What about the more specific claim that Serbia graduates 3,300 software engineers each year? SCHEV cautioned me that there are “taxonomic” issues in comparing degrees across national borders — our definition of a software engineering degree may differ from Serbia’s. For instance, SCHEV lists 17 different types of computer-related degrees available in Virginia, some of which might be software engineers and some of which might not be. Perhaps more relevant: As part of the incentive package to attract Amazon’s HQ2 to Arlington, Virginia pledged to increase the number of graduates with computer backgrounds. Then-Gov. Ralph Northam vowed that the state would produce more than 31,000 such graduates over 20 years — that’s 1,550 a year, or less than half of what Serbia is doing.

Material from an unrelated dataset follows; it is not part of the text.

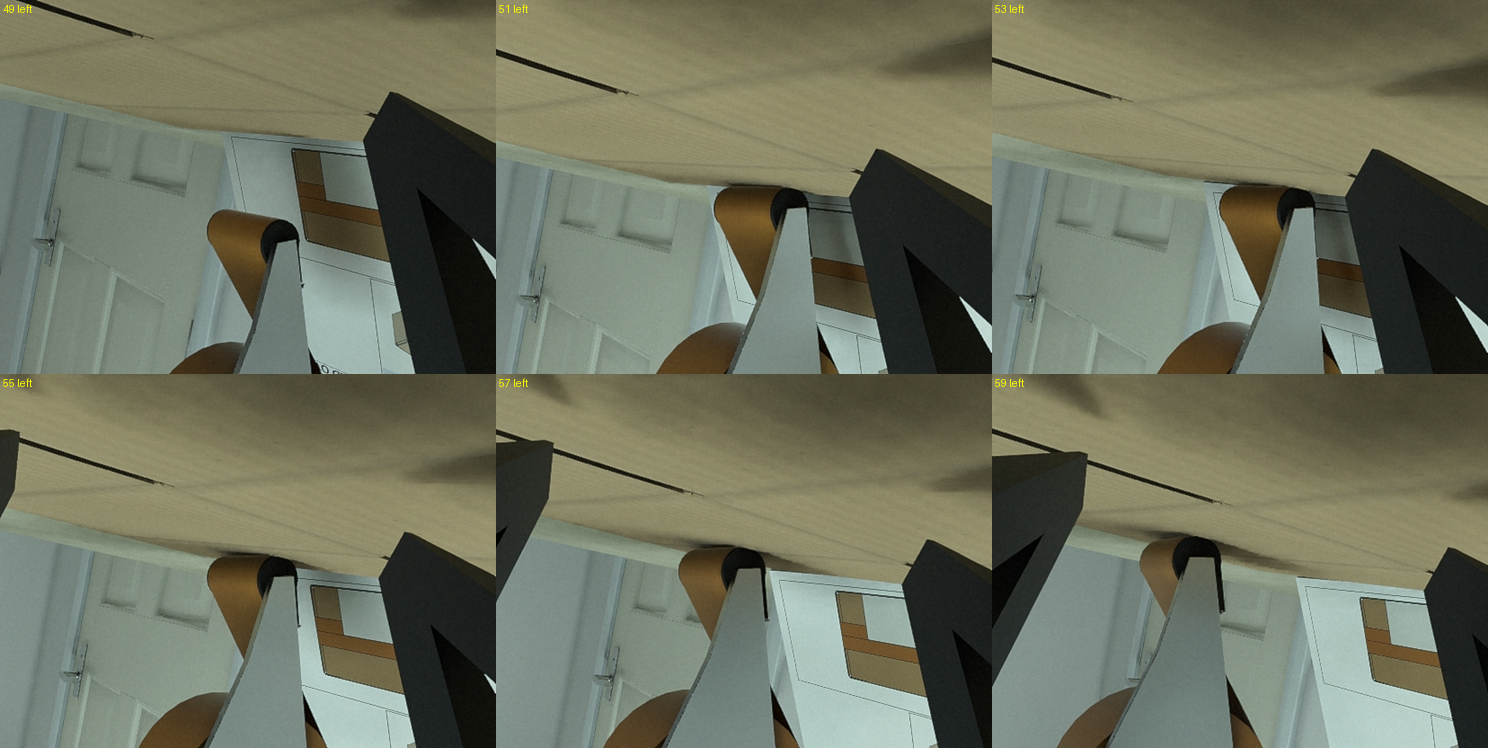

Serbia is a country with a proud tradition of engineers — the airport in Belgrade is named not after a politician but after Nikolai Tesla, the Serbian-American inventor. It’s doubled down on that tradition to build a new economy. The odds are that Serbia will lose a lot of those newly minted software engineers to other countries, as those out-migration figures suggest. Still, Serbia seems to be developing a technology hub in what decades ago would have been considered a most unlikely place — or maybe still is. In 2019, the Hacker Rank business website ranked Serbia as the fifth-best source of software developers in the world.

Last fall, the U.S. electric car maker Rivian announced it would build a software development center in Belgrade that would employ 200 engineers with a projected workforce of 1,200. “We need the best engineers, we chose Belgrade on purpose,” said Rivian’s CEO.

I’ll let you draw your own conclusions about what localities in Southwest and Southside should be doing.